Oğlunun mezarını ziyaret eden Özer Aci, “Dün haberi aldıktan sonra mezara koşa koşa gelmek istedim fakat gece vaktiydi, onun için sabaha kaldı. Geldim, oğluma vermiş olduğum sözü tuttuğumu, pes etmediğimi, etmeyeceğimi söyledim. Ruhu şaad olsun, ‘Rahat uyu oğlum’. Onunla hep gurur duydum, eminim o da benimle gurur duyuyordur. Allah rahmet etsin, dualarımı okudum, mekanı cennet olsun, ceza aldıklarında da Türkiye’ye geldiklerinde de geleceğim. Burası evimin yolu üzeri, her gün her dakika aklımızdan çıkmıyor ki ilk günkü gibi acımız taze, yüreğimiz yanıyor ama iyi ki böyle devlet büyüklerimiz var. Haberler bir nebze yüreğimize su serpiyor, bu da canlanmamıza, tekrar yorgunluğumuzun atılmasına sebep oluyor” şeklinde konuştu.

“En erken 1 ay, en fazla 2 ay içerisinde Türkiye’ye iade edileceklerini öğrendim”

Kazanın üzerinden neredeyse 1 yıl geçmesi ile ilgili konuşan baba Aci, “Mücadeleye devam, şu an oğlumun hayattan koparılışının 1 yıla dolmasına 18 gün var, oğlum ölmesine rağmen sesini öyle veya böyle yaşayarak dünyaya duyurdu. Ömrüm vefa ettiği müddetçe mücadele edeceğim, onlar Fizana da gitse gideceğim, ben tek, yalnız değildim. Şu ana kadar karşı taraftan, katil çocuğun arkadaşlarından veya ailelerinden arayan olmadı. Kısaca söylemek gerekirse son gülen ben olacağım. Adalet Bakanlığı ile görüştüğümüzde 1-2 ayı bulacağını, en erken 1 ay en fazla 2 ay içerisinde Türkiye’ye iade edileceklerini, yazışmaların yapıldığını, bu zaman zarfında da orada hapiste olduklarını, kalacaklarını bizzat kendim öğrendim. Negatif düşüncelere sahip olmadım, olmayı da istemedim, davama inandım. Bugün ise geldiğimiz noktada tabi ki sevinçliyim. Baba ısrarla gelmemeleri için çaba gösterdi, avukatlar tuttu, ben de gelmesi için çaba gösterdim.

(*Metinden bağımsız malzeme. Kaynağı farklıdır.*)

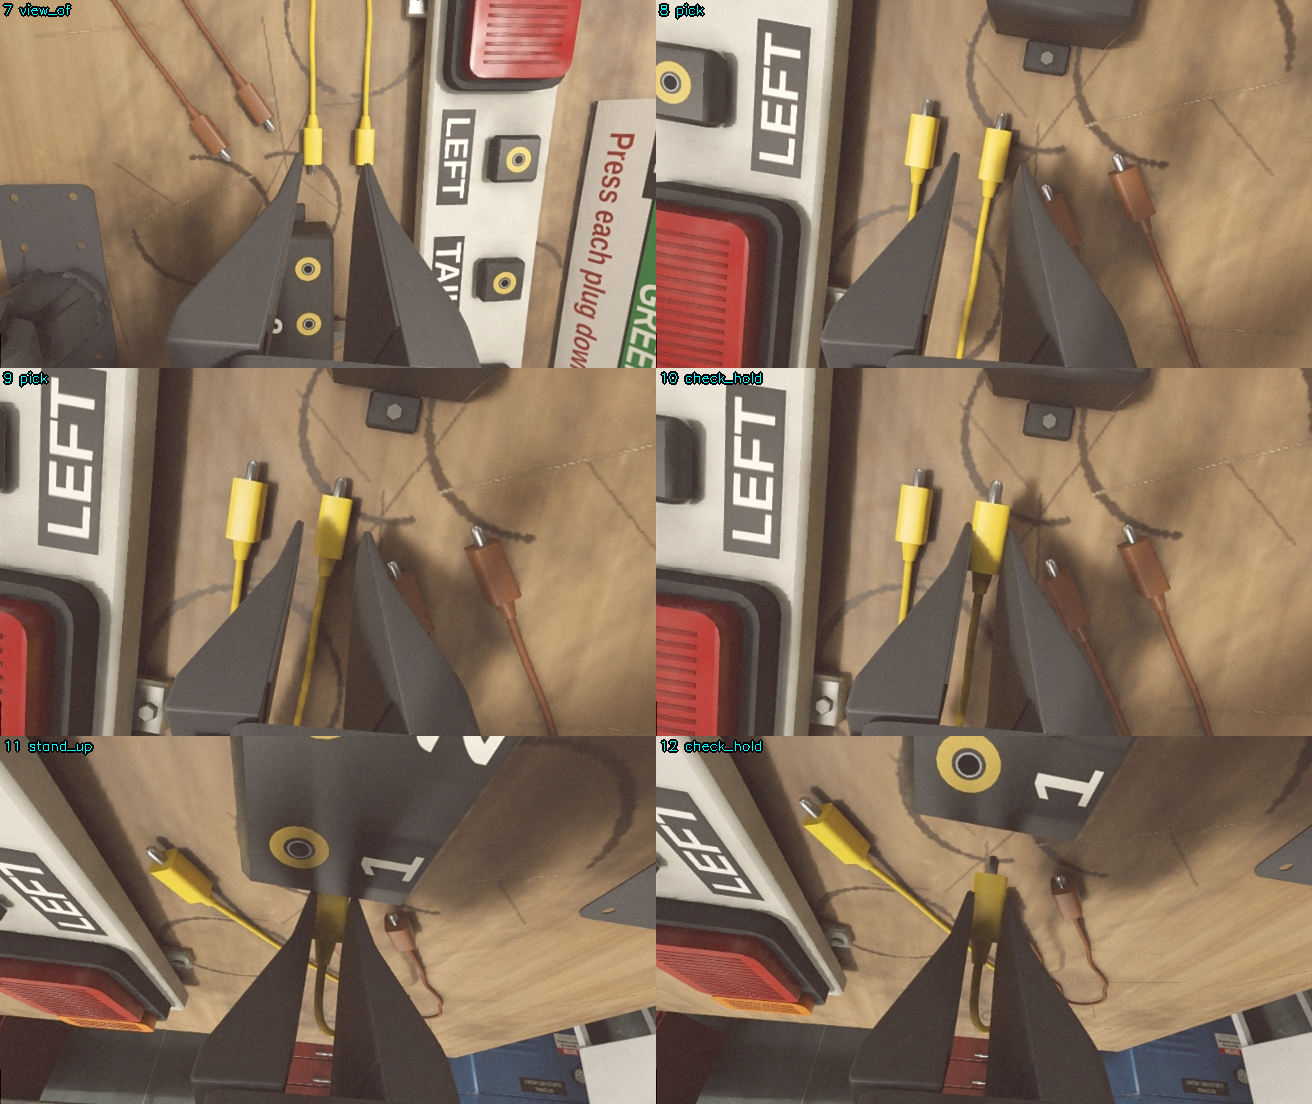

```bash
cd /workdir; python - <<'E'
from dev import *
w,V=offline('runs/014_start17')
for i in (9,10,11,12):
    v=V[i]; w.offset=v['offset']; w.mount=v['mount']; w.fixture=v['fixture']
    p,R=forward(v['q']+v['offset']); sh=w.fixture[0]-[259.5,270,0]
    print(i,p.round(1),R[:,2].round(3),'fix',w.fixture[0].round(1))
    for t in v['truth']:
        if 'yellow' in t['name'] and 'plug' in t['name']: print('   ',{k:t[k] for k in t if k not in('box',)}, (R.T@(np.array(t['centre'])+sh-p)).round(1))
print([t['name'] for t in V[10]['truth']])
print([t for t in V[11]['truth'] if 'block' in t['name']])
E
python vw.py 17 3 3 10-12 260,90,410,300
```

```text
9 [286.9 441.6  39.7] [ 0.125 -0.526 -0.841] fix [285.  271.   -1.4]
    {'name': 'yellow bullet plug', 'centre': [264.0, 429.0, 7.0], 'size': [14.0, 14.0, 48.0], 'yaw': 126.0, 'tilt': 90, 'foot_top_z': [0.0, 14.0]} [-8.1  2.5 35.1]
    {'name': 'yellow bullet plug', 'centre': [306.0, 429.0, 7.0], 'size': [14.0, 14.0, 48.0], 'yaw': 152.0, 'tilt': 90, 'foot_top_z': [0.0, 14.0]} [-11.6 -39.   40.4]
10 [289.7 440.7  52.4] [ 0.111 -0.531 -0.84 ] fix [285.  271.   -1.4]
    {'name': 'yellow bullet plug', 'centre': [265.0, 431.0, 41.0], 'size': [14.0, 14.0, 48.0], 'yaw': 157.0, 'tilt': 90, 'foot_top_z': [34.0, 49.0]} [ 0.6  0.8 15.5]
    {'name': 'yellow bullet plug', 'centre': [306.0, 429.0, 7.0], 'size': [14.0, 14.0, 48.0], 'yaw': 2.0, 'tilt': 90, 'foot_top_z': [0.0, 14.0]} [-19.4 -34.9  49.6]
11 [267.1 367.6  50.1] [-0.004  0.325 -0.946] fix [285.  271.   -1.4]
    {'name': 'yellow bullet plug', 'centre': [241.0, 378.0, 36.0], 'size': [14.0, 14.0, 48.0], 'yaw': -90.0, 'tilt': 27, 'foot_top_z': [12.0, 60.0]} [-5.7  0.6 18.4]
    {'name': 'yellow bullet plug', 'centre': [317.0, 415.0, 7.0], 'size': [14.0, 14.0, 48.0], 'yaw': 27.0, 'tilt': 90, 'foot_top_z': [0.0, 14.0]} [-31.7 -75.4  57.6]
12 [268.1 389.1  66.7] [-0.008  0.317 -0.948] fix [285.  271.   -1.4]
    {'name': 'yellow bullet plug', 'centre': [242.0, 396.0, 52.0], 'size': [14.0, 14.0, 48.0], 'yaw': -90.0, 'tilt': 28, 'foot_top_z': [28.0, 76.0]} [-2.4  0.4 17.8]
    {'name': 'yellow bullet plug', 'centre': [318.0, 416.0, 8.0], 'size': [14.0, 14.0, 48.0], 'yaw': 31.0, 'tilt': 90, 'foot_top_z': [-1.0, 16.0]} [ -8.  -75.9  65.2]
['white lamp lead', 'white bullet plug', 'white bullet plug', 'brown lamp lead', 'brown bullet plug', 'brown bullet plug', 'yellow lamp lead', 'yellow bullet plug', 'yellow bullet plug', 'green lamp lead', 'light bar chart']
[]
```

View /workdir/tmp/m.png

Türk adaletine inanıyorum, güveniyorum, iyi bir karar vereceğine de inanıyorum”

“Annelik içgüdüsüyle bu davranışta bulundum’ diyor, kendisine soracağım’

Eşi Pervin Aci’nin ‘Türkiye’ye gelmesinler’ ifadeleri üzerine konuşan Aci, “Ben de aynı düşünceler içerisindeydim çünkü yargılama konusunda ABD’de bir duruşmada hakim annesine ‘Sizin de çocuğunuzun da burada olsanız yargılamanız 20 yılla başlar ama Türkiye Cumhuriyeti’nde bu işlemiş olduğunuz suçun cezasının ne olduğunu bilmiyorum’ diye yüzüne karşı söyledi. Eşim, bu bakımdan ‘Orada kalsınlar’ söyleminde bulundu. Baştan beri gelsinler, adalete teslim olsunlar dedikten sonra ben bir söz söyledim, arkasında durdum. Dilim her ne kadar gelsinler, adalete teslim olsunlar dese de içimden en ağır cezayı nerede alacaksalar orada cezalarını çeksinler diye düşündüm. ‘Ben anneyim, annelik içgüdüsüyle bu davranışta bulundum’ diyor, kendisine soracağım; sen nasıl bir annesin ki evladına böyle kötülük yaptın, hem kendi evladını diri diri gömdün hem benim evladımı yardım etmeyerek ölüme terk ettin, bunu kendisine söyleyeceğim’ dedi. – İSTANBUL

Related Posts

İmamoğlu’ndan Beyazıt Meydanı’ndaki mitinge çağrı: ‘Diplomanı al da gel!’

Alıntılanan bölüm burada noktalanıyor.